Thermodynamics, a model of the symmetry restoration in the universe

[molkee]

Homework Statement

The energy density (u=E/V) of a thermodynamic system (used as a model of symmetry restoration in the early universe) is given by:

$$u(T)=aT^4 + \Lambda(T)$$ where $$\Lambda =0, T \leq T_0$$ or $$\Lambda =\Lambda_0, T>T_0$$

$$k_B T_0 = 10^{14} GeV$$

a) Calculate the Helmholtz free energy for the system

b) Calculate the pressure and entropy from a).

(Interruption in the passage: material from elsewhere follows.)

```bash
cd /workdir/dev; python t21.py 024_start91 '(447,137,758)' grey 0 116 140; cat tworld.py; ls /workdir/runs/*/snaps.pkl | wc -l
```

To fix any constants of integration, use the condition $$p=aT^4/3$$ at *very low *temperatures

c) find the factor by which the volume changes if a container of this stiff is adiabatically and reversibly cooled from T just above T_0 to T just below T_0

d) suppose that the system cools reversible to zero in a metastable phase in which $$\Lambda$$ remains stuck at $$\Lambda_0$$ (instead of going to zero below T_0). What are the values of energy and entropy in this limit?

e) the system then spontaneously and rapidly decays to the stable state in which $$\Lambda=0$$. Find the final temperature of the system and the entropy change of the transition.

Homework Equations

will be used in the next section

The Attempt at a Solution

a) The equation $$\left (\frac{\partial (F/T)}{\partial T}\right )_V=-\frac{E}{T^2}$$ should be used. After the integration, F/T is defined up to a constant F_0.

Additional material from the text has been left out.